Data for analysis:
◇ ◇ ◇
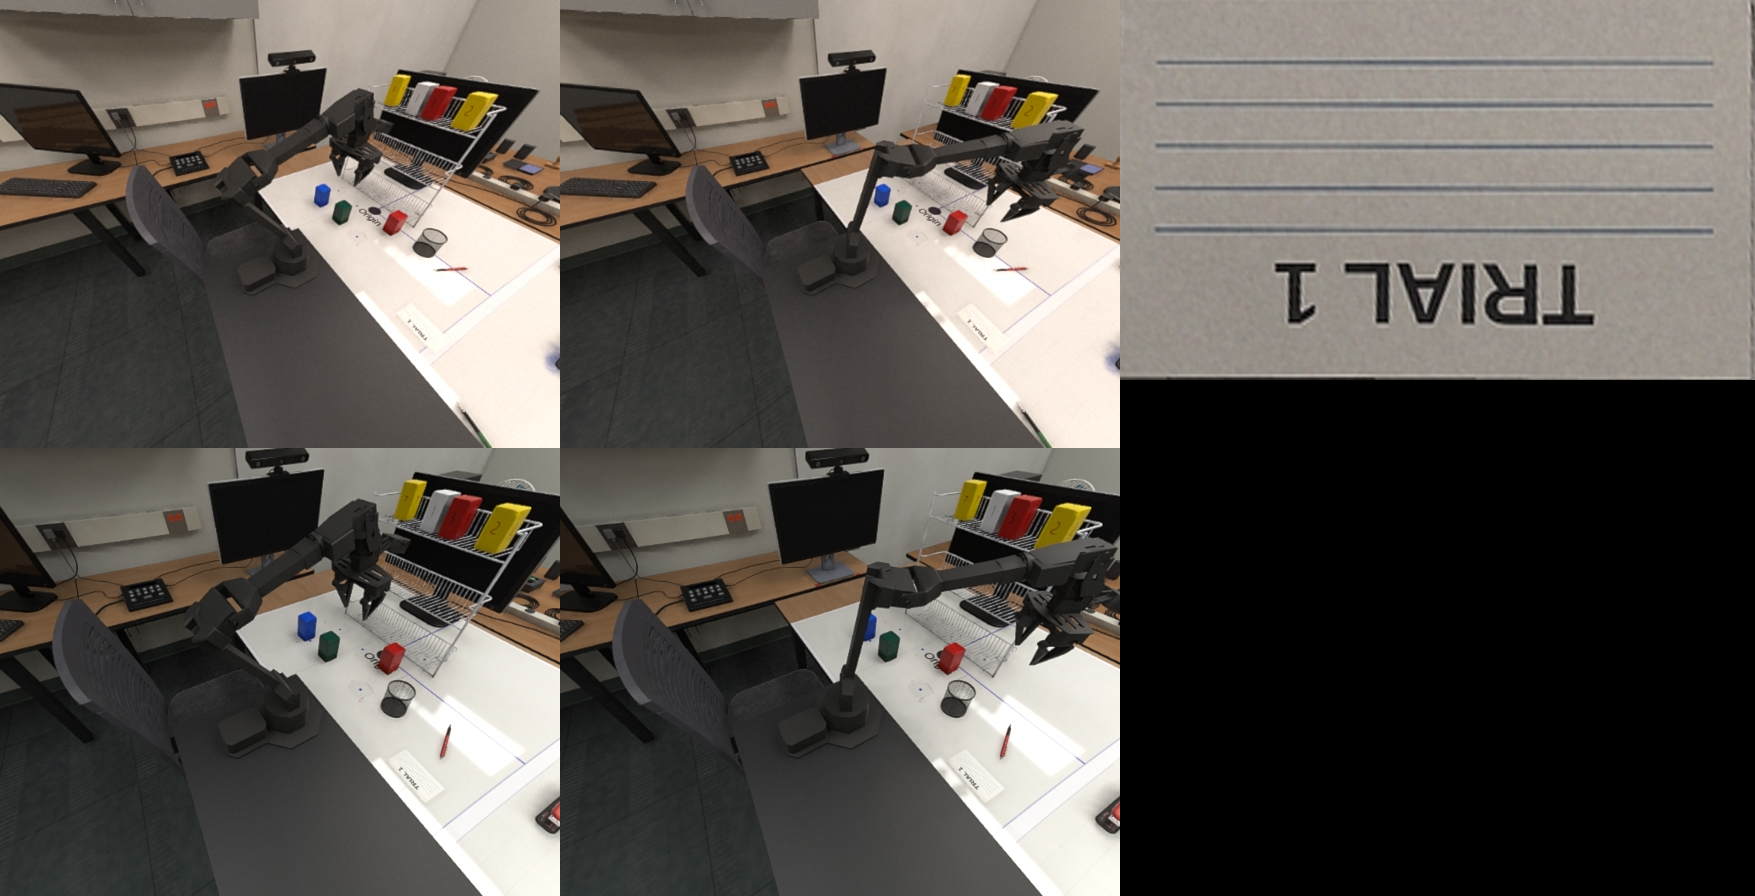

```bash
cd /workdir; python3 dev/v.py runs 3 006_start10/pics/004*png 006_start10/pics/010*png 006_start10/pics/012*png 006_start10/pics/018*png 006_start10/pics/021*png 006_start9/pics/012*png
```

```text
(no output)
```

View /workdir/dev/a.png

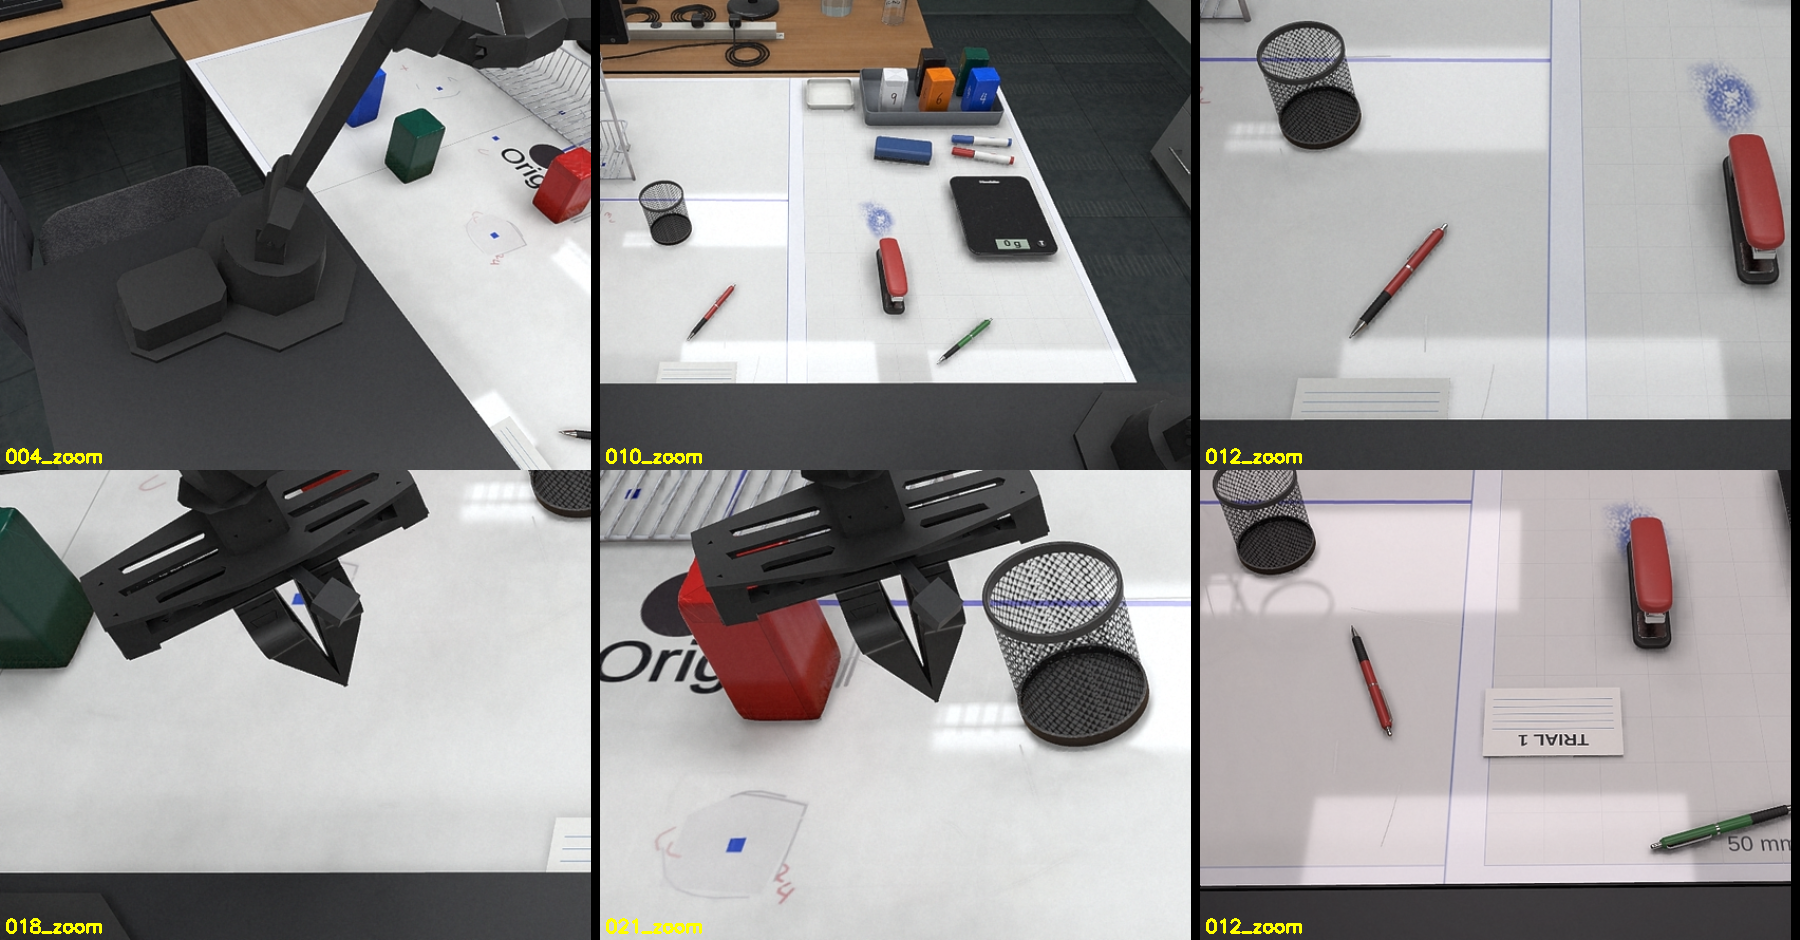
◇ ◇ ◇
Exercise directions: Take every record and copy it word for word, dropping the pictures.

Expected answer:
```bash
cd /workdir; python3 dev/v.py runs 3 006_start10/pics/004*png 006_start10/pics/010*png 006_start10/pics/012*png 006_start10/pics/018*png 006_start10/pics/021*png 006_start9/pics/012*png
```

```text
(no output)
```

View /workdir/dev/a.png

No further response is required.